The Air Force acquired the F-22 to penetrate the Soviet Union and face its fleet of Su-27 fighters. The Times reasons that, because the USSR disappeared, so did our need for the Raptor. Even if the paper is correct—it’s not—there is one nation that indisputably requires the plane today. Japan at this moment is threatened by China’s growing fleet of Su-27s and has to replace aging F-4’s.

Prime Minister Shinzo Abe raised the F-22 issue with President Bush during their summit this April. Japan would like to buy or build them under license from Lockheed Martin, the plane’s prime contractor. U.S. law prohibits the sale or license of America’s most capable fighter, and a recent attempt to end the ban failed earlier this year. Nonetheless, talk of Raptor sales just won’t go away.
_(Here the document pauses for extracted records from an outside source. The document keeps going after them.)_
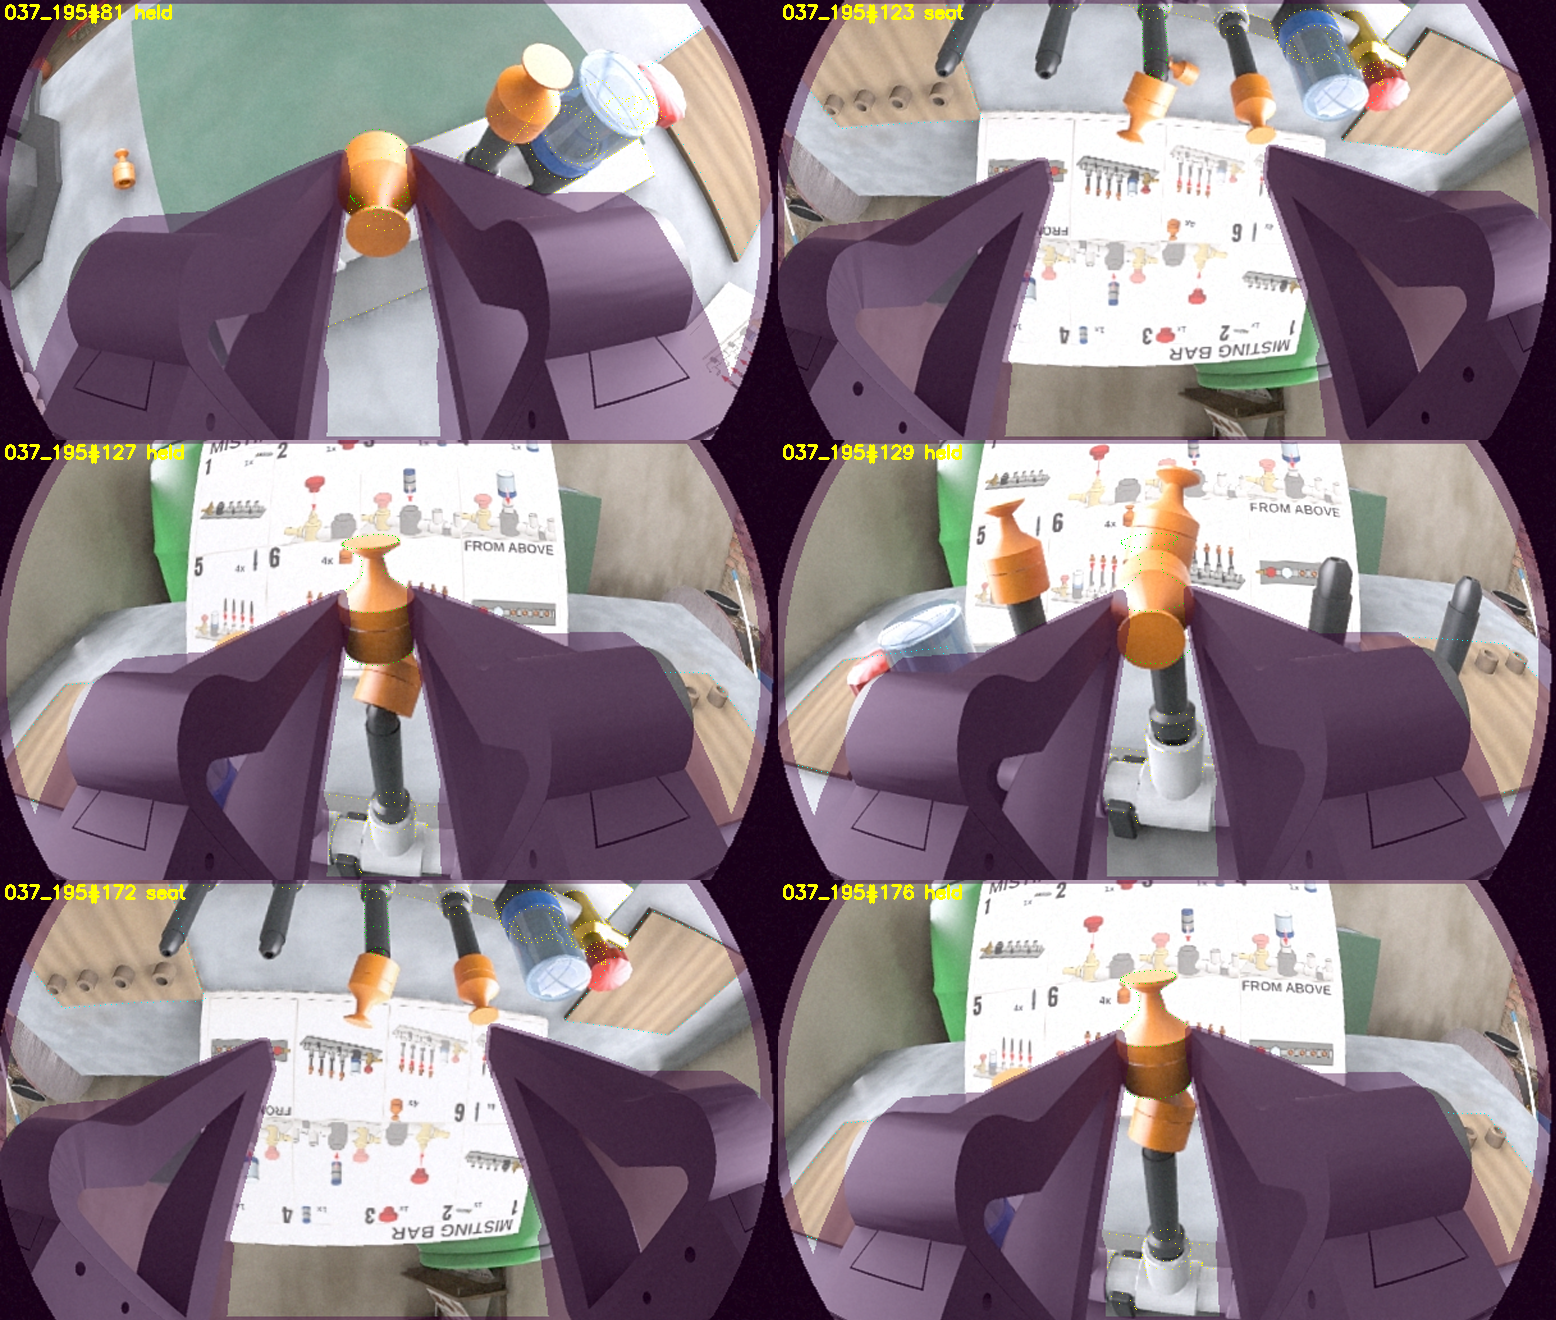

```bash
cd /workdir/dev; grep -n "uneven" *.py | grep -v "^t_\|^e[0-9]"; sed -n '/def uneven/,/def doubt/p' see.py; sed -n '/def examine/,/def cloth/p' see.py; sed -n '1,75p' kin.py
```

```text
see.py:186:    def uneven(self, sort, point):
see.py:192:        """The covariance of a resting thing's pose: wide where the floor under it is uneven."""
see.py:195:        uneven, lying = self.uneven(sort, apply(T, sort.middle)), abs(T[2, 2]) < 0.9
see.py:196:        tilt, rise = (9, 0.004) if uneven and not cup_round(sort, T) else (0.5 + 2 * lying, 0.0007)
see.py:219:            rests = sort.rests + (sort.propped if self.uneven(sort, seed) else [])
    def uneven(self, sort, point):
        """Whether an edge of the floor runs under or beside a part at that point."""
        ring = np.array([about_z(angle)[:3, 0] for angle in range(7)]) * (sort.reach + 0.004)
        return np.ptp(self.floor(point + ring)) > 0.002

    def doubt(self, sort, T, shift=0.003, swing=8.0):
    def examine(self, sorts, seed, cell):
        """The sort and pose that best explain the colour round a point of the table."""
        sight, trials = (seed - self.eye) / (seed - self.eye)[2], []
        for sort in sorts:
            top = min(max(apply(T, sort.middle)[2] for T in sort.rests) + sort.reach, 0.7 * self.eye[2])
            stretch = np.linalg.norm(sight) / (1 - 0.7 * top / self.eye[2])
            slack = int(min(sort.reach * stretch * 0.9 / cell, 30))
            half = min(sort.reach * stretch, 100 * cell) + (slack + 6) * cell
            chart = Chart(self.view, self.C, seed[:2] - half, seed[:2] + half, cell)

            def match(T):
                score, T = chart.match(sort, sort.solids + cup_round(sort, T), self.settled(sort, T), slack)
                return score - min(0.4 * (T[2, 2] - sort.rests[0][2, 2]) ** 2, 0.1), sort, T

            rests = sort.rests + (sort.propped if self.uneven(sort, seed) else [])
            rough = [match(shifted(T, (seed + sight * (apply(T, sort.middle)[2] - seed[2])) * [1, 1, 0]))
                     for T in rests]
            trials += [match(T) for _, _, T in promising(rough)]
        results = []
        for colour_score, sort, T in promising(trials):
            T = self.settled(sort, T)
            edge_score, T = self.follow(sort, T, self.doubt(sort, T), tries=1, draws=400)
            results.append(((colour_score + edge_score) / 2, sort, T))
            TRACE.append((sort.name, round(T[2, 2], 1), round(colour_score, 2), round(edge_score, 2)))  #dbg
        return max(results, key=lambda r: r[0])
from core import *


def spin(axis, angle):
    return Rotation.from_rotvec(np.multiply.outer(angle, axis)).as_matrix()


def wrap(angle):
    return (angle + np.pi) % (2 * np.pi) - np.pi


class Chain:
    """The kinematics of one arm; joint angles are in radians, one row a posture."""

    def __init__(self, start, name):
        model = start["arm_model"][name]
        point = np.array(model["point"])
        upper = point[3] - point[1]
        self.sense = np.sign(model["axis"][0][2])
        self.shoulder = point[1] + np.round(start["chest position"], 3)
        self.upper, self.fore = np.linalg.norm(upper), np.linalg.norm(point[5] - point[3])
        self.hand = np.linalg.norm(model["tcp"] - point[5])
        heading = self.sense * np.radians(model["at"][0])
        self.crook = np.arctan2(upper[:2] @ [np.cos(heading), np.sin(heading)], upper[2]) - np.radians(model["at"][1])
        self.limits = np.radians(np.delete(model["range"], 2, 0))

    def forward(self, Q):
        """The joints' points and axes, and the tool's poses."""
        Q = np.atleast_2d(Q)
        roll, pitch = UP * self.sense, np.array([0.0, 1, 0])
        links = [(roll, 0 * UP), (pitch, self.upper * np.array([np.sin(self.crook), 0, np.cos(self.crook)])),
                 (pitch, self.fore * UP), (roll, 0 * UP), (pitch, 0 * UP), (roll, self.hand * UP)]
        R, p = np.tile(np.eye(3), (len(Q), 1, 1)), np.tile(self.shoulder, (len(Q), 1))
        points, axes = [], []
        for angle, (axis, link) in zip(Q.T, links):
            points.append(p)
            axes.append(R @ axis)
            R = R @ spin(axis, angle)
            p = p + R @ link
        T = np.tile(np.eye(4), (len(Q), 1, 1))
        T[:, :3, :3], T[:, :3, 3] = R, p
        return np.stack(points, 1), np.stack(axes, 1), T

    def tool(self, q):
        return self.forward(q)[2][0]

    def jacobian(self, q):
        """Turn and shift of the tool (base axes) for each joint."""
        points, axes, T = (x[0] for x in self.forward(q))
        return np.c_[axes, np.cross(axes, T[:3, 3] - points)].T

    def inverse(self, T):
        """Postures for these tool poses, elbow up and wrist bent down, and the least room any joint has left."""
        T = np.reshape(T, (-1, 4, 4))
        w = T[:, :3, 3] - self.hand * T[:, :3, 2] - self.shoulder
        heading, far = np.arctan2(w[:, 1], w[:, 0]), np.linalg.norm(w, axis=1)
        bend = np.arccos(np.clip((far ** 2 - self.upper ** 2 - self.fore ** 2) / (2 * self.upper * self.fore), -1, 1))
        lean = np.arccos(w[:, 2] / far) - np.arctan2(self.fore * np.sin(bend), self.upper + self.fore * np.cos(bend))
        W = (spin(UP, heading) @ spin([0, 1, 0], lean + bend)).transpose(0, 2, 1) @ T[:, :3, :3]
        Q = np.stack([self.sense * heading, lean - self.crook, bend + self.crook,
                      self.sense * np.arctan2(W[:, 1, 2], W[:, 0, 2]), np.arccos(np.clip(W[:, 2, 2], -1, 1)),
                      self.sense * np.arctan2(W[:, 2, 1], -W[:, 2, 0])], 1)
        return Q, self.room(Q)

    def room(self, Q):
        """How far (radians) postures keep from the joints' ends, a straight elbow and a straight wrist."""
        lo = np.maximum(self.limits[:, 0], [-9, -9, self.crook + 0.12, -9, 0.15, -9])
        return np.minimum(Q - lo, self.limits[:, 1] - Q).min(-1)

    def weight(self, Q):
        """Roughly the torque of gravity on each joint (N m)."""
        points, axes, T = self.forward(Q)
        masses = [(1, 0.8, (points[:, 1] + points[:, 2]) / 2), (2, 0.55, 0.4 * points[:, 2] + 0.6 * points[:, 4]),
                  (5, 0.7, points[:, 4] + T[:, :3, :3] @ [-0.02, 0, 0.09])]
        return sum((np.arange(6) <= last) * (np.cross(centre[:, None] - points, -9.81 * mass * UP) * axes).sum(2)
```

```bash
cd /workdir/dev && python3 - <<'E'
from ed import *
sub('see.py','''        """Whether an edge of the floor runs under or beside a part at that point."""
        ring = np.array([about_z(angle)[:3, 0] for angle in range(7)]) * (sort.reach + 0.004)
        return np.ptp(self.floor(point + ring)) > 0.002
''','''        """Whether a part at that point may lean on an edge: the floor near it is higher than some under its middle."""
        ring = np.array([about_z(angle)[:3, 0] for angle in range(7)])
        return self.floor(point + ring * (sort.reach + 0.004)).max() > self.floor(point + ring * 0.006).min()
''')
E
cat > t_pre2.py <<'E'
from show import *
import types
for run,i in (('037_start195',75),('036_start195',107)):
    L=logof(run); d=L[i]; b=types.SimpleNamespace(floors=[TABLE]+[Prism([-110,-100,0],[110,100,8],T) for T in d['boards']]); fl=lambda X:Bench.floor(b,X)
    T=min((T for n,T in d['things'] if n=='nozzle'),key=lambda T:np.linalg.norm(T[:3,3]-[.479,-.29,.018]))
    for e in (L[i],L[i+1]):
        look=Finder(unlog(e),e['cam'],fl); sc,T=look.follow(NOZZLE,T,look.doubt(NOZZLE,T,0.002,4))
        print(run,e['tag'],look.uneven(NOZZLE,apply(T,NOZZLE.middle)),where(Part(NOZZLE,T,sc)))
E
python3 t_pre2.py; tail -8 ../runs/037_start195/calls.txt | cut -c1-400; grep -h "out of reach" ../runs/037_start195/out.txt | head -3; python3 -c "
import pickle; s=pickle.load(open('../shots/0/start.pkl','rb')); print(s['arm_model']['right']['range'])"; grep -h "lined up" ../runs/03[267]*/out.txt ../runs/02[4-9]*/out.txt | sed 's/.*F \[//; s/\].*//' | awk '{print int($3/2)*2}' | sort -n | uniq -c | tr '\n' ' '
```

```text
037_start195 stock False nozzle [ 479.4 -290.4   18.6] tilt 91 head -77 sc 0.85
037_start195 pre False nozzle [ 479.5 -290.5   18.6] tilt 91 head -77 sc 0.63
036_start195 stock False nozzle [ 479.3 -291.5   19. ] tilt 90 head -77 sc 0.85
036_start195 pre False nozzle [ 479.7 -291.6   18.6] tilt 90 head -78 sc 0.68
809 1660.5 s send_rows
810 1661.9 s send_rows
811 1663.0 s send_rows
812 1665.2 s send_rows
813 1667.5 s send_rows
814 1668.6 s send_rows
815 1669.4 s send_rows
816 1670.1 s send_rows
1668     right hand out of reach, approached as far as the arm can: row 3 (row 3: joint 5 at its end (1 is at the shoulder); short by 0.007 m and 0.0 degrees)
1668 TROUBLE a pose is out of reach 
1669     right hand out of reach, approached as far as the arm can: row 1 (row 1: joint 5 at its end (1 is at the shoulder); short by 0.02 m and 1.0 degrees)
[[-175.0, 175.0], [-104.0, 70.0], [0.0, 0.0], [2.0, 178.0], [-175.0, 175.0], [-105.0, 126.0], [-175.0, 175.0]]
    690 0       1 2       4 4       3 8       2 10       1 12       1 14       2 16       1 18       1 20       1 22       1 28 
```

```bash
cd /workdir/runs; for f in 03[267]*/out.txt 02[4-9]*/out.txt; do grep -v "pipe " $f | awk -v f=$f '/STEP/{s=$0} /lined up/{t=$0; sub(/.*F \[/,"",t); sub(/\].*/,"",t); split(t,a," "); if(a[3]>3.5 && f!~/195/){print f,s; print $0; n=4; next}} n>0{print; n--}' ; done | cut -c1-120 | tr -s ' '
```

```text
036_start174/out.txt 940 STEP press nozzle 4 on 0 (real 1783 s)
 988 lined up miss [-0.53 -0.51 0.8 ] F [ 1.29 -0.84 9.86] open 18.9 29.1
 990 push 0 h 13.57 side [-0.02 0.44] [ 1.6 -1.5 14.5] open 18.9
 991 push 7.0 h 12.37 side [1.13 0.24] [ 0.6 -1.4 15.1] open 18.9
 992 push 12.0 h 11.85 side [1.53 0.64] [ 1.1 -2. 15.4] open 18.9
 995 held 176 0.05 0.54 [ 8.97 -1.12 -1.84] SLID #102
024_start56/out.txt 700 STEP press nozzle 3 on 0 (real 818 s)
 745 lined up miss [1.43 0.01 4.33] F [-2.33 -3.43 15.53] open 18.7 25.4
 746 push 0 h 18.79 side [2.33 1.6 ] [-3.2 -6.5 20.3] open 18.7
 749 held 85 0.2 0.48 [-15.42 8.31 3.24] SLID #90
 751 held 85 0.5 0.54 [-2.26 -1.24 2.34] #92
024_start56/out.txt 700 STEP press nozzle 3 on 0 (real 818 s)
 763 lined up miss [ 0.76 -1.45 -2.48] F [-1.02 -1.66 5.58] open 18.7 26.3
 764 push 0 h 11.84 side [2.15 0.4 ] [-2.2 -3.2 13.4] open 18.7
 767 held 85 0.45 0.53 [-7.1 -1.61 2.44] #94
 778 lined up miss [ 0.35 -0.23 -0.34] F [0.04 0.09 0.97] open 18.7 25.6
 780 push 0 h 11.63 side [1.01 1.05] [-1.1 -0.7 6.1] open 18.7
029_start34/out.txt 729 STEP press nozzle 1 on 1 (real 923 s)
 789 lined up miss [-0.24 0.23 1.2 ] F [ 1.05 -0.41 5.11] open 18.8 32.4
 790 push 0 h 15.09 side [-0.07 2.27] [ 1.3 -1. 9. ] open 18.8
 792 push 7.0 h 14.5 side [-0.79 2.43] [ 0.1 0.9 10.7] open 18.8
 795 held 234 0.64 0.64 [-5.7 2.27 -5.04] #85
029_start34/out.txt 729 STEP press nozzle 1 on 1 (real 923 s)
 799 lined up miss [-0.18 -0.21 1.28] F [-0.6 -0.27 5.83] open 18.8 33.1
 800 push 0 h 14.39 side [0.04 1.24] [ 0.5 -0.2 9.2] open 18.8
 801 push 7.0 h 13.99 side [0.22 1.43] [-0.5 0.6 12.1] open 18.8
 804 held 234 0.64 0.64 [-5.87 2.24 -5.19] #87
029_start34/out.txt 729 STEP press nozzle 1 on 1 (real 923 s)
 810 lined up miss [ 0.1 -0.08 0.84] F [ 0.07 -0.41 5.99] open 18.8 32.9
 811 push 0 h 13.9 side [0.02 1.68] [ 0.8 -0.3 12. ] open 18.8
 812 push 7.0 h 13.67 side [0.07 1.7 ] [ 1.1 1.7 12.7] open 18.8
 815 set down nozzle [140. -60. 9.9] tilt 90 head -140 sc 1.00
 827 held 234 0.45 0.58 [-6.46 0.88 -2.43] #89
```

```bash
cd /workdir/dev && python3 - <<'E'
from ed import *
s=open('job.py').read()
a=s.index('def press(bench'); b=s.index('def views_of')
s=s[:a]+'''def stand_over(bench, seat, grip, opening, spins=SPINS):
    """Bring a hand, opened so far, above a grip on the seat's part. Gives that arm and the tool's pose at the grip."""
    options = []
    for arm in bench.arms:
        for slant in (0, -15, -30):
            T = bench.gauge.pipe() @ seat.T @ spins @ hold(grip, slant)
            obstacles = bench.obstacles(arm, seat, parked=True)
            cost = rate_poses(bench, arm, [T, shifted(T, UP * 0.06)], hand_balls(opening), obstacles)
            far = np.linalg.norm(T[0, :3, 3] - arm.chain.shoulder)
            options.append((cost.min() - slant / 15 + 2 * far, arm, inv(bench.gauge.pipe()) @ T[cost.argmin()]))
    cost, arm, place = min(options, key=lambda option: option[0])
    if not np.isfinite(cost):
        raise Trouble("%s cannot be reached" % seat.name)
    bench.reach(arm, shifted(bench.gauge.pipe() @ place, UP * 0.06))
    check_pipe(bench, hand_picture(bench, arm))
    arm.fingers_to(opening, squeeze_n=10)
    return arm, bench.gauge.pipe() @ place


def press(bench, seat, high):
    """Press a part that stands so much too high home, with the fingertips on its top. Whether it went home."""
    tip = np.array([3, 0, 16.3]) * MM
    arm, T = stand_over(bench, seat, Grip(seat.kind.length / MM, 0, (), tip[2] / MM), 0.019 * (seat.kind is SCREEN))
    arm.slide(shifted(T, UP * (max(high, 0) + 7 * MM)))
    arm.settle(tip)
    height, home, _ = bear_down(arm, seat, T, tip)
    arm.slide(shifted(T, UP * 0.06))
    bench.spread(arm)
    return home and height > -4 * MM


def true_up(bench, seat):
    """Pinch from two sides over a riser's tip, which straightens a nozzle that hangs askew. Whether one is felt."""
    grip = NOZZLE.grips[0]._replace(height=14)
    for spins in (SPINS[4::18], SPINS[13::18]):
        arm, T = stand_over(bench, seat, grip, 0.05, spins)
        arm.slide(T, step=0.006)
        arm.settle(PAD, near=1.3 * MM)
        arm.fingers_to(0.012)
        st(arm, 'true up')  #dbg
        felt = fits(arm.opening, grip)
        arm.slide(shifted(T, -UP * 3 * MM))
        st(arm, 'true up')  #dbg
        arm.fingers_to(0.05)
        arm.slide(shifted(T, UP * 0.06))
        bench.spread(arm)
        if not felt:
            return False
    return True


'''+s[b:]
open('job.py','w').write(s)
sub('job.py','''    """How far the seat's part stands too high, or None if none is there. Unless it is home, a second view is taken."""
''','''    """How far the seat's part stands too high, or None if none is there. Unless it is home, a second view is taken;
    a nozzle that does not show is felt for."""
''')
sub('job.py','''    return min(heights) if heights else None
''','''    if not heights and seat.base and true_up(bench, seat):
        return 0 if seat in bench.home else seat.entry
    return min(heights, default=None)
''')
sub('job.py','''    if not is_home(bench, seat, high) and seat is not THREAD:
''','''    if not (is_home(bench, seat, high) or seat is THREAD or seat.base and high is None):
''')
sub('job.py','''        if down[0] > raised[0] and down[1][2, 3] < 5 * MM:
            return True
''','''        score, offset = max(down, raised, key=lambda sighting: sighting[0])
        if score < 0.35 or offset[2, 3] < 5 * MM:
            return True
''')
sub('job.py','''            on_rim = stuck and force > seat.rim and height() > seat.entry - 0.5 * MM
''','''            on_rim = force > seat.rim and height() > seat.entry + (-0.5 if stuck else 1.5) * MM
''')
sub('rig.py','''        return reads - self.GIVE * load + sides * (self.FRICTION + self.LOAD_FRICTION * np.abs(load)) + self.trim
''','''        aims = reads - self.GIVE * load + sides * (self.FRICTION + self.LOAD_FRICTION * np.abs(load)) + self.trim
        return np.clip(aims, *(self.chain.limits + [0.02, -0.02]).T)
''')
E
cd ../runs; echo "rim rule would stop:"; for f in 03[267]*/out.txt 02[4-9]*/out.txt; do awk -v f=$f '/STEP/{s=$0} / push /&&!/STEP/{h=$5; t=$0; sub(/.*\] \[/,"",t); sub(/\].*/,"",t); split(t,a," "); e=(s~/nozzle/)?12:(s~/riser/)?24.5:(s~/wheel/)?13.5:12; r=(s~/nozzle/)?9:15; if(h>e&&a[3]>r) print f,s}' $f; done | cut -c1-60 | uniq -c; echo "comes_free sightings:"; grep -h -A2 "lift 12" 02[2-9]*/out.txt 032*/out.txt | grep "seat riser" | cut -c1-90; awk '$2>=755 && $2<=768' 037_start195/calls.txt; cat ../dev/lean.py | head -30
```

Not only do the Japanese need to buy them, we have a compelling need to sell them. The Air Force has scaled back substantially its plans to acquire F-22′s, in part because of their cost—about $130 million per plane. The cutback not only threatens the Raptor program and jobs in Georgia, Texas, and California, but also undermines our industrial base. Selling F-22’s to Japan today preserves our capacity to build even more sophisticated fighters tomorrow.

Japan is just about the only suitable purchaser. Its wallet is large enough; it’s an ally that can be counted on to keep the plane’s secrets safe. We should arm allies that will fight on our side in the event of a large-scale conflict in Asia, which is increasingly likely, despite what the Times may think. America needs Raptors, and we need Japan to have them, too.